Advertisement

Memorial Cup 2013: Nathan MacKinnon takes spotlight in Memorial Cup finale – Sunday’s 3 Stars

"Nate the Great"? Sounds too cliché. "Nate the Skate"? Perhaps.

The Great Nate Debate of 2013 is for more than a nickname, of course. The story of the 2013 MasterCard Memorial Cup was all about the top prospects headlining the event. Nathan MacKinnon's name perhaps wasn't in the biggest type on the marquee, but he out-played and out-produced his rivals on the largest stage he could—the Sunday finale.

Final score: Halifax - 6, Portland - 4. MacKinnon's three goals, one in the first and one in the second (plus an empty netter), were followed up by an assist he earned by cutting to the net and teammate Konrad Abeltshauser followed up with the garbage. If MacKinnon's insurance goal didn't seal the game, and the QMJHL's first Memorial Cup in Western Canada since 1980,

The Halifax Mooseheads are champions. Primarily, they're the QMJHL champions, but they won the CHL's showcase event as well in defining fashion. They beat WHL Champion Portland 7-4 in the round robin, and OHL Champs London 9-2. All that was left was a Sunday finish, and the Mooseheads showed up, taking an early lead and never relinquishing.

No. 1 Star - Nathan MacKinnon, Halifax Mooseheads

And it was MacKinnon's night. Perhaps Jonathan Drouin is the better playmaker and puck-carrier of the two. There have been other nights this season, surely, when MacKinnon was far and away the better player of the Mooseheads' dynamic duo. It helps that the world got to see his star shine after a disappointing December tournament at the World Juniors when Team Canada coach Steve Spott nailed him to the bench and kept him on the fourth line.

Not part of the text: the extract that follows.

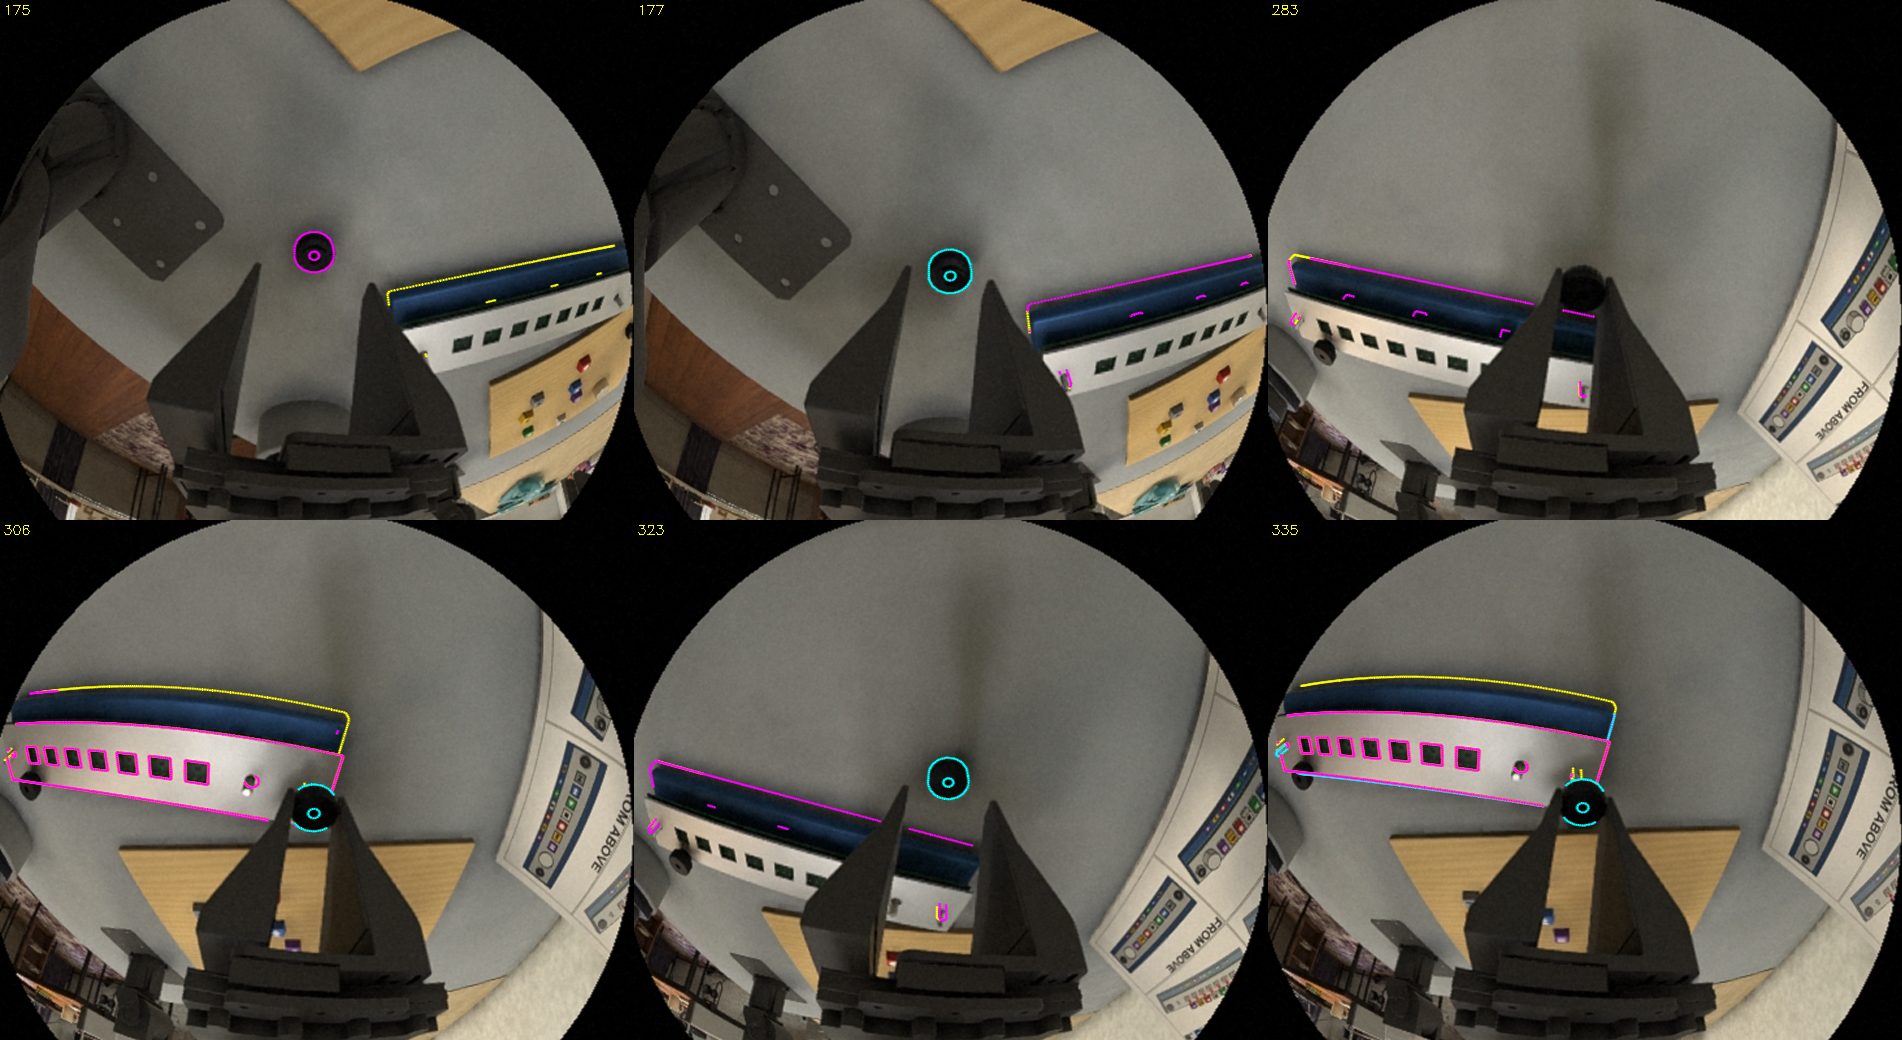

MacKinnon, who had been propped up as a player who perhaps could have gone ahead of Nail Yakupov of the Sarnia Sting last season if he had been draft-eligible, was quiet. It wasn't his fault, but MacKinnon showed what he can do in front of a national audience all week. With four points on Sunday, he cleared Portland's Ty Rattie in the tournament's leading point-getters, finishing with 13 in just four games, and two hat-tricks against the stingy defence of the Portland Winterhawks.

In the first, he snapped a clean wrist shot past Portland goaltender Mac Carruth. In the third, he took advantage of a bouncing puck in front of the net, chipping it over Carruth's outstretched right limbs. He had a pair of assists and dazzled the crowd with his skill in the offensive zone. If the sound of last season's finale in Shawinigan was emphasized by air horns, the sounds of Saskatoon was 11,000 onlookers buzzing with each Moosehead possession.

No. 2 Star - Konrad Abeltshauser, Halifax Mooseheads

Abeltshauser is a rare player who uses up both overage and import slots. Good thing he did, because the Good Man from Bad Tolz scored a couple of goals for the Halifax Mooseheads in the Sunday final. Jonathan Drouin tee'd up a pass for him on a first period powerplay, and he followed up MacKinnon's drive to the net in the third with a garbage goal that held up as the winner.

No. 3 Star - Ty Rattie, Portland Winterhawks

Rattie's goal late in the third period made things pretty interesting, another terrific wrist shot from the Airdrie Assassin that claimed another water bottle resting on helpless meshing.

But it wasn't enough. Neither were his three assists, or dominant control over Portland's offence. Rattie factored in on every Portland goal, including a pair of late ones that made the game close.

Game Grade: A couple of paragraphs deleted from the word processors of deadline writers, which is nice for a change. Both Halifax and Portland play a fun up-tempo style and this was a very good game, even if the outcome wasn't in doubt until the very end. It was the best game of the tournament by far, and the best offensive players on either side were the ones that showed up. A.